We now know that periodontal tissue destruction is the result of a chronic inflammatory response to biofilm bacteria. A healthy immune system can deal with bacteria up to a point, as is the case in many organ systems, including the lungs, GI tract, and oral cavity. But when the bacterial load becomes too much to bear, tissue breakdown occurs.

Periodontally healthy patients have high levels of favorable bacteria and low levels of pathogenic bacteria. When the bacterial levels increase and the ratio of favorable to pathological bacteria starts to shift, the immune system reacts to these changes.

The primary physical properties of the early inflammatory response are blood vessel dilation and the development of gaps in the blood vessel walls. This vasodilation and increased vascular permeability are designed to increase blood flow to the infected gingival tissues. This happens at the capillary level.

The perio pathogens get inside the gingival epithelial cells and migrate from cell to cell and reach the underlying connective tissue. The gaps in the blood vessel walls result in blood flowing out of the blood vessel into the gingival tissue, because this is where the action is.

The inflammatory mediators that combat the bacterial infection are carried into the tissue by this blood flow. The net loss of plasma from the circulation into the gum tissue increases the fluid volume in the gingiva.

On a clinical level, this is the reason why gingivitis patients have swelling, redness, and bleeding upon probing. If the acute inflammatory response fails to resolve the infection, chronic inflammation sets in, resulting in additional tissue damage.

Very specific parameters must be in place for gingivitis to progress to periodontitis. Gingivitis, in fact, is not really an early form of periodontitis; it is the gatekeeper to it. We know this from several lines of evidence. On a clinical level, we know that progression from gingivitis to periodontitis is not automatic, does not occur in every patient, and does not occur in every site.

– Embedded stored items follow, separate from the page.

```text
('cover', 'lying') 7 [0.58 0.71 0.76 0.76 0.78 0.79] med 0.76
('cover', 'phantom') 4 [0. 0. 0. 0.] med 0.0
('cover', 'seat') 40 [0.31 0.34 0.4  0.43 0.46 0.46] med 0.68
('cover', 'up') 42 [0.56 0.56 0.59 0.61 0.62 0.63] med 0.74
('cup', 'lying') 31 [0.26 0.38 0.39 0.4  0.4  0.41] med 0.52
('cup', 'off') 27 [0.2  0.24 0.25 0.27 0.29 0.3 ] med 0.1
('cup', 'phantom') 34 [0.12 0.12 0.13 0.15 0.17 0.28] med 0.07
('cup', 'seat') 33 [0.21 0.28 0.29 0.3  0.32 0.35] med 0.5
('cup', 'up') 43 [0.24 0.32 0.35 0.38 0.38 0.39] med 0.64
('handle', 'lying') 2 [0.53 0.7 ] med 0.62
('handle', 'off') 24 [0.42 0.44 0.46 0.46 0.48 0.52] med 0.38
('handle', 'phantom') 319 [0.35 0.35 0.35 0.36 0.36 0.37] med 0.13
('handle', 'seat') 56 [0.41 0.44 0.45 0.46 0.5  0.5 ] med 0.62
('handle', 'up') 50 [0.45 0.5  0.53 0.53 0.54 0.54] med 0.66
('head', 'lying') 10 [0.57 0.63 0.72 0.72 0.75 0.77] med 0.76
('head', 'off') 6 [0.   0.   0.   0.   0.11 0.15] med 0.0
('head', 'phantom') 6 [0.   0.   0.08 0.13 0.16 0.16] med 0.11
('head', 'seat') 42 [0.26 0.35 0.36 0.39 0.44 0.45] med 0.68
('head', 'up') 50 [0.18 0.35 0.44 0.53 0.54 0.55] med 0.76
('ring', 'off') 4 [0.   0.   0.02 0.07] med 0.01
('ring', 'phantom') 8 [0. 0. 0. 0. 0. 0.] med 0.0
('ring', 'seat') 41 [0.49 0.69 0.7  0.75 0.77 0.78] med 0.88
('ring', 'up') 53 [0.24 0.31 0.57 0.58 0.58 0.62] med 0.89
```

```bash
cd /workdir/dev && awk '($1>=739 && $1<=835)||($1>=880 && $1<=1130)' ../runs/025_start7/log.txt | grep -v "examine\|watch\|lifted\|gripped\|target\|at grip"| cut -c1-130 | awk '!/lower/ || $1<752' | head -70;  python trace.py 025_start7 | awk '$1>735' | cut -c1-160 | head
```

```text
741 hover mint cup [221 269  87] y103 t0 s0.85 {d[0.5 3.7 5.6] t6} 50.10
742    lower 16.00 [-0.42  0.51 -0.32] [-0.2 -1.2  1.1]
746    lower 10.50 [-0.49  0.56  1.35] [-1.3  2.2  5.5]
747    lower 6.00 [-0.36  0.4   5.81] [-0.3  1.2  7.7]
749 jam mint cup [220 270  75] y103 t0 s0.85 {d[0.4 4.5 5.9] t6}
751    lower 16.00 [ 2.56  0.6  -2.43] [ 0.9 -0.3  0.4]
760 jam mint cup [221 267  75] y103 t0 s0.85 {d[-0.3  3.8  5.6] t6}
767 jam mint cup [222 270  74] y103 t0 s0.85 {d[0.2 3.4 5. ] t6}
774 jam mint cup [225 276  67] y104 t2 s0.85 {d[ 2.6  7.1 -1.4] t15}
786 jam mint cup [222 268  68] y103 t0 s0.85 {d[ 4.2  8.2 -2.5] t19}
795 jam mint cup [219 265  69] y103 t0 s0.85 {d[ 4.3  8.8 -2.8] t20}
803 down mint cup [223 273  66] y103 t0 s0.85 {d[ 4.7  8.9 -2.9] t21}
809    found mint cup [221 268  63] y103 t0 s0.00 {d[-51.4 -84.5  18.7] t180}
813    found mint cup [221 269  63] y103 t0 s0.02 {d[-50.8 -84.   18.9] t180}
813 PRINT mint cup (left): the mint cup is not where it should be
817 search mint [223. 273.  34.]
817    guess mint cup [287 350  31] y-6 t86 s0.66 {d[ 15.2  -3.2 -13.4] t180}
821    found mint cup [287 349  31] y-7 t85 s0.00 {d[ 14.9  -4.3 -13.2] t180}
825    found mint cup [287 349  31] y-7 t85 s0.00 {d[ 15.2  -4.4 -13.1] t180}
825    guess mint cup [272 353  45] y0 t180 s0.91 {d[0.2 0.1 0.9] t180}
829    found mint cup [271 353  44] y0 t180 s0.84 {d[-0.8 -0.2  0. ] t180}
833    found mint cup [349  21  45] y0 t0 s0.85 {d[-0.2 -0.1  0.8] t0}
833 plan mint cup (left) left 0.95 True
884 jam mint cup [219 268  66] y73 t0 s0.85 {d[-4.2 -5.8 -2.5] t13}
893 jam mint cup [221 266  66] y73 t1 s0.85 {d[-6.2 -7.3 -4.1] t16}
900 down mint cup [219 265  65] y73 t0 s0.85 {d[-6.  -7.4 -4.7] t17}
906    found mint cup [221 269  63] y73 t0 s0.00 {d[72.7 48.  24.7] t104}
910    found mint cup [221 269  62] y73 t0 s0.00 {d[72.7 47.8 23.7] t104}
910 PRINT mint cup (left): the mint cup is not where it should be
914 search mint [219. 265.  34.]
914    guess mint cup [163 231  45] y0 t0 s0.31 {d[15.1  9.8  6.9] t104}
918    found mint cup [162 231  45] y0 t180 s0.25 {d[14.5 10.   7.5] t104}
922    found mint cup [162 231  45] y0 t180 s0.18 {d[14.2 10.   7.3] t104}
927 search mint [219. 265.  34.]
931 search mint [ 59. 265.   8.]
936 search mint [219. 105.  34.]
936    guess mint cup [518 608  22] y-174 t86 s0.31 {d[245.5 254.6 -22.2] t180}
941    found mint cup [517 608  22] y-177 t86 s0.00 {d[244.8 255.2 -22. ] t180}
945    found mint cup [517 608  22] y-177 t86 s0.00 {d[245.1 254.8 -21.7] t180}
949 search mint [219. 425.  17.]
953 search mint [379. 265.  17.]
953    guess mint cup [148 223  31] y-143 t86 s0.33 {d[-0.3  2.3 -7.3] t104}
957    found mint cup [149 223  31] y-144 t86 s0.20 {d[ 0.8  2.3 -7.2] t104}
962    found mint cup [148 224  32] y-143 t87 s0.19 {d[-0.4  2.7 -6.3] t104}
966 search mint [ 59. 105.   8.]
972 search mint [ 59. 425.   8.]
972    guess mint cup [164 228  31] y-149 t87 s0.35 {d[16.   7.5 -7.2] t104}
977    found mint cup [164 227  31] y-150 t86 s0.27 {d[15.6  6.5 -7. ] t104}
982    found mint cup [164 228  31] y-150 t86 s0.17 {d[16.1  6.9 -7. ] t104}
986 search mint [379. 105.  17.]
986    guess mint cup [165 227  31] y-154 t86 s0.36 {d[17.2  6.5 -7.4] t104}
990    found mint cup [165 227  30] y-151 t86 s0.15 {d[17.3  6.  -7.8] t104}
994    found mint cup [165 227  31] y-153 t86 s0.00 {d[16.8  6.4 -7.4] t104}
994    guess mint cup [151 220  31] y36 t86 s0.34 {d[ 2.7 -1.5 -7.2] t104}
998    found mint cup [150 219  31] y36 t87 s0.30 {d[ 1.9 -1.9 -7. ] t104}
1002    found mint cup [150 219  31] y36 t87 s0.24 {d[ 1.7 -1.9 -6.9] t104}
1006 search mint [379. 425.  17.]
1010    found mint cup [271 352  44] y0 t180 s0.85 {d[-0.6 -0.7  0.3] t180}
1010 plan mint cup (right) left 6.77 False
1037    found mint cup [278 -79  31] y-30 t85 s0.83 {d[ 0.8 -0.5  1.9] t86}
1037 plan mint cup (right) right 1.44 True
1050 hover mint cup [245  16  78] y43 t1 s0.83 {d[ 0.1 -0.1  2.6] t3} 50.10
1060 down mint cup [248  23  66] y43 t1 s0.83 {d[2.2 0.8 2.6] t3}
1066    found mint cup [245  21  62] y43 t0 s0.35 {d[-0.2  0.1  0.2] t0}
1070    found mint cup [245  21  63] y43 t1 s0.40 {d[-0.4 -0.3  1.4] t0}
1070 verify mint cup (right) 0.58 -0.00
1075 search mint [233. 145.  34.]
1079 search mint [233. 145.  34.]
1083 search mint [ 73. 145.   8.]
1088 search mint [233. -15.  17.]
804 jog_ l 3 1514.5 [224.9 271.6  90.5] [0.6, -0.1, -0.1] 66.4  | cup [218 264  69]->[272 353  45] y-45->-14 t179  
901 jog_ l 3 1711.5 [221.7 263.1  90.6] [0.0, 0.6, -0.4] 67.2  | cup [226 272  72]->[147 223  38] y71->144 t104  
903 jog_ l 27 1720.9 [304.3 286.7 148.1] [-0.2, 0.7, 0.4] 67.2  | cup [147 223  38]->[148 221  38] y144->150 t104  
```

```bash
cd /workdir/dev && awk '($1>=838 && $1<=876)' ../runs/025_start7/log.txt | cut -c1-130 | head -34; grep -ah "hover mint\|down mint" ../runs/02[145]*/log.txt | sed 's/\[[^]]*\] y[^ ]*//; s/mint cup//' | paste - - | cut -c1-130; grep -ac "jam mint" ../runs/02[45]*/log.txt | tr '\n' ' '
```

On a tissue level, we know gingivitis is primarily mediated by T cells, and periodontitis is primarily a B cell and plasma cell response. On a hereditary level, not everyone is genetically susceptible to periodontitis. If they are, gingivitis switches on the patient's DNA and periodontitis ultimately results.

Periodontal bone loss occurs as a result of the inflammatory response. When the bone-building osteoblast cells and the bone-destroying osteoclasts are in balance, bone loss does not occur. The inflammatory response that occurs during gingivitis favors the maturation of osteoclasts, leading to bone loss.

Clinically, the early inflammatory response occurs in the gingival soft tissue rather than the alveolar bone. The inflammatory response will physically travel through the gingiva.

If it reaches the underlying bone, or very close to it, the attachment apparatus will be destroyed, pocket depths will increase, and bone resorption will occur, thus establishing periodontitis. So, failure to confine the inflammatory response within the gingival tissue may lead to periodontitis.

The periodontal pathogens also release toxins, metabolites, and enzymes that can cause tissue destruction. This direct bacterial effect is, however, the minor cause of periodontal tissue destruction.

The majority of periodontal tissue destruction and the clinical signs and symptoms we see on a daily basis occur as a result of the chronic inflammatory response. In other words, the body is doing it to itself.

Understanding the processes and mechanisms that occur in common clinical conditions brings them into sharper focus. A heightened awareness of gingivitis and the importance of preventing progression to full-blown periodontal disease are among the most impactful things we can do for our patients.

Dr. Richard Nagelberg has practiced general dentistry in suburban Philadelphia for more than 27 years. He is a speaker, advisory board member, consultant, and key opinion leader for several dental companies and organizations. He lectures extensively on many topics centered on understanding the impact dental professionals have beyond the oral cavity. Contact him at gr82th@aol.com.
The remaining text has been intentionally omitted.